Garcia holstered his gun. “Let’s do some speed-reading.”

She stepped to one end of the wall, and he went to the other. The two stretched and bent and shuffled their feet, moving toward the middle while they read. “People who paper their walls like this tend to end up on those cable-TV crime shows,” she said.

“What?”

“Never mind. Just repeating something a neighbor said the other day.”

After several minutes, Garcia stood straight and stepped back. “As far as I can tell, these charming felonies have nothing to do with our man—or with each other, for that matter.
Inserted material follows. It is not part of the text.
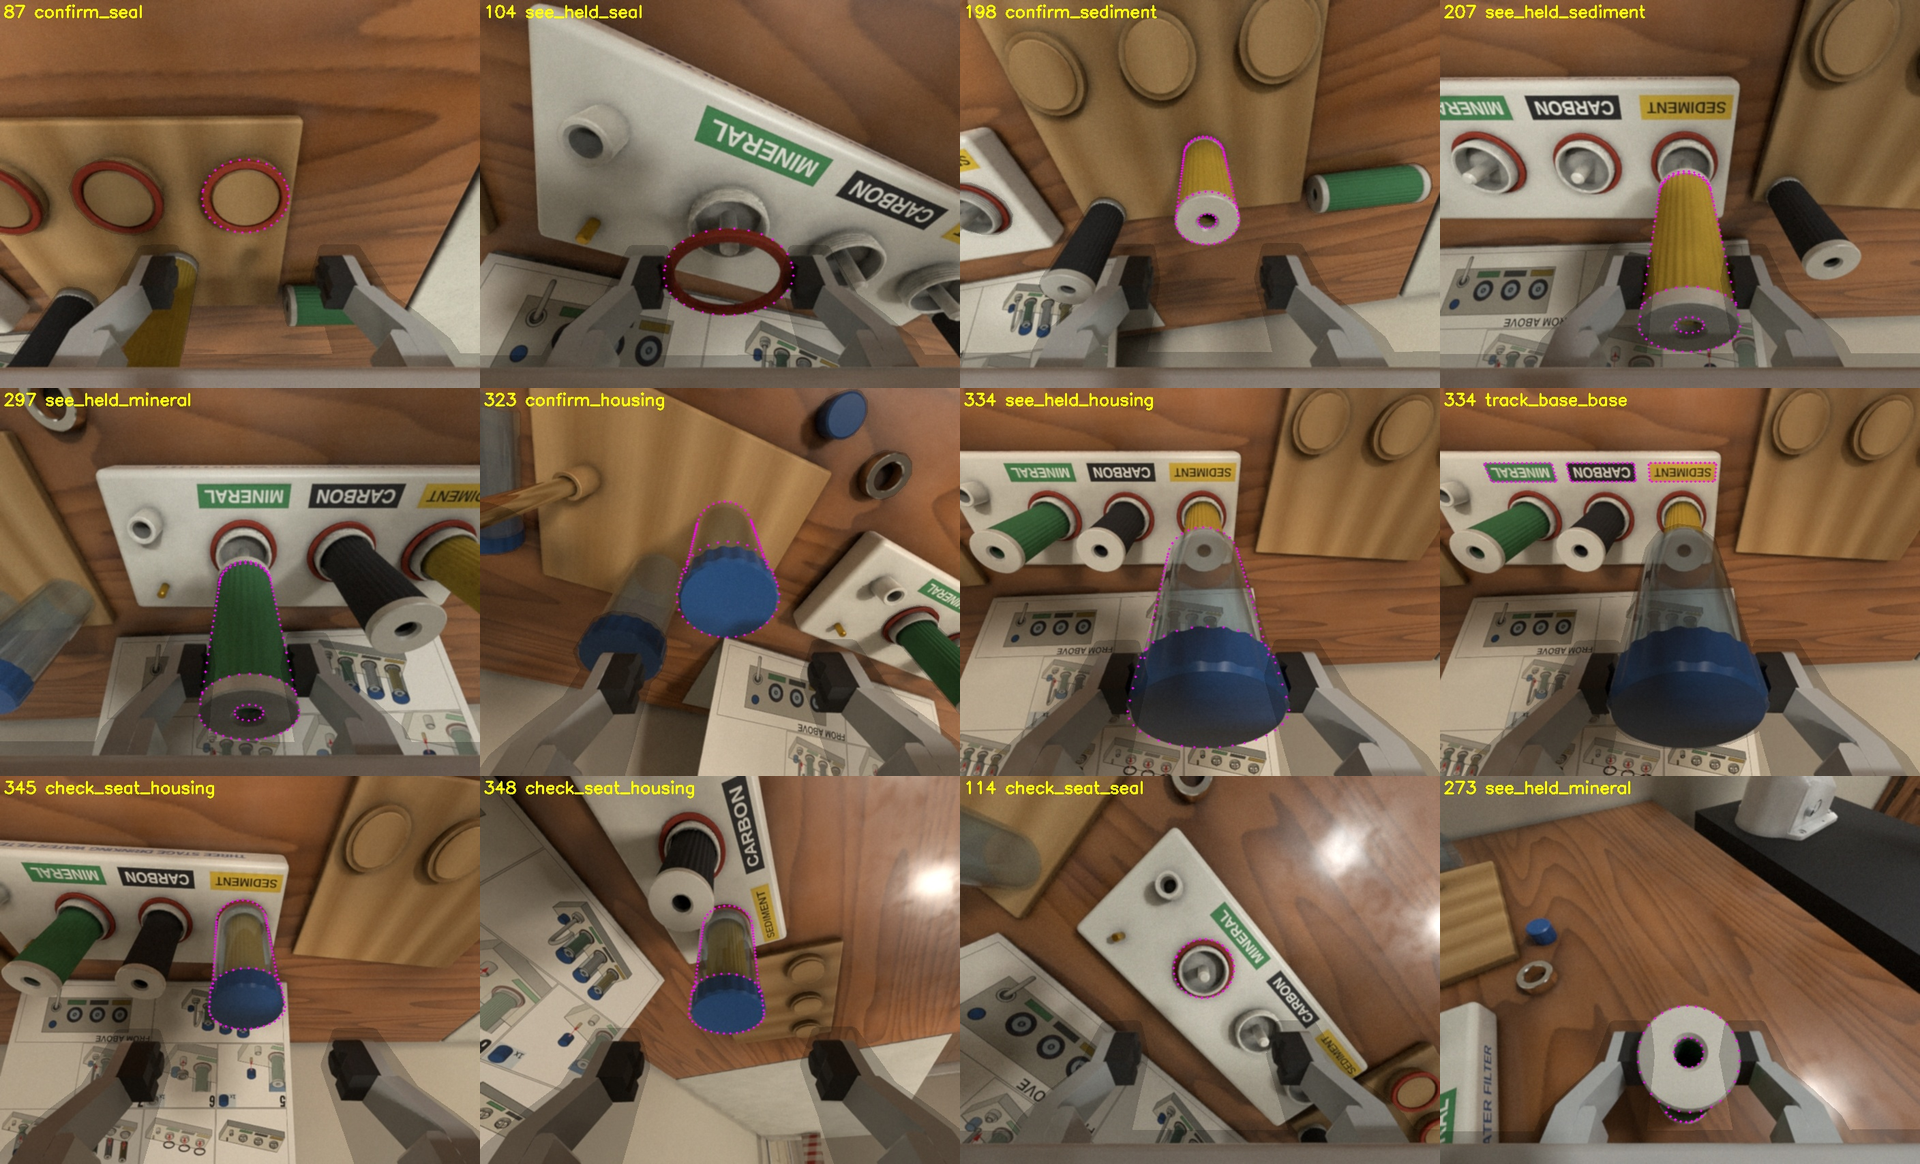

They’re all unrelated.”

She got on her hands and knees to read a clip that brushed the floor. “They’re all horrible crimes.”

“Beyond that, I don’t see any common denominators. They aren’t even local. They’re from all over the place.”

Bernadette got to her feet and dusted off her knees. She stepped back to take in the whole thing again. A couple of recent high-profile murders were excluded from Quaid’s wallpaper job. Absent were the kidnapping and butchering of a pregnant woman in Texas by her ex-husband, the rape-murder of a teenage girl in Florida by a neighbor, and the California killing of twin toddlers at the hands of their mother. Stories from other states were missing as well. Why collect news from some locales and not from others? What trait did the states on the wall share? It suddenly occurred to her. She pointed to individual clippings in the collage. “Minnesota and Wisconsin. That one tacked way up there, near the ceiling, is from Iowa. The two below it are from Michigan. Alaska. One out of Hawaii. Michigan again. More out of Wisconsin. The states in his collection have one big thing in common.”

“What?”

Bernadette: “They don’t have the death penalty. Nearly every state
without
capital punishment is represented.”

“I don’t see Vermont. And what about—”

She interrupted him: “The missing ones probably haven’t had a juicy murder recently.”

Garcia lifted up the corner of a Detroit triple murder to read what was behind it. “You’re right. Here’s an abduction and murder out of Rhode Island.” He let go of the scrap. “Think he’s got plans to branch out to these other states?”

“Not if we have something to say about it.”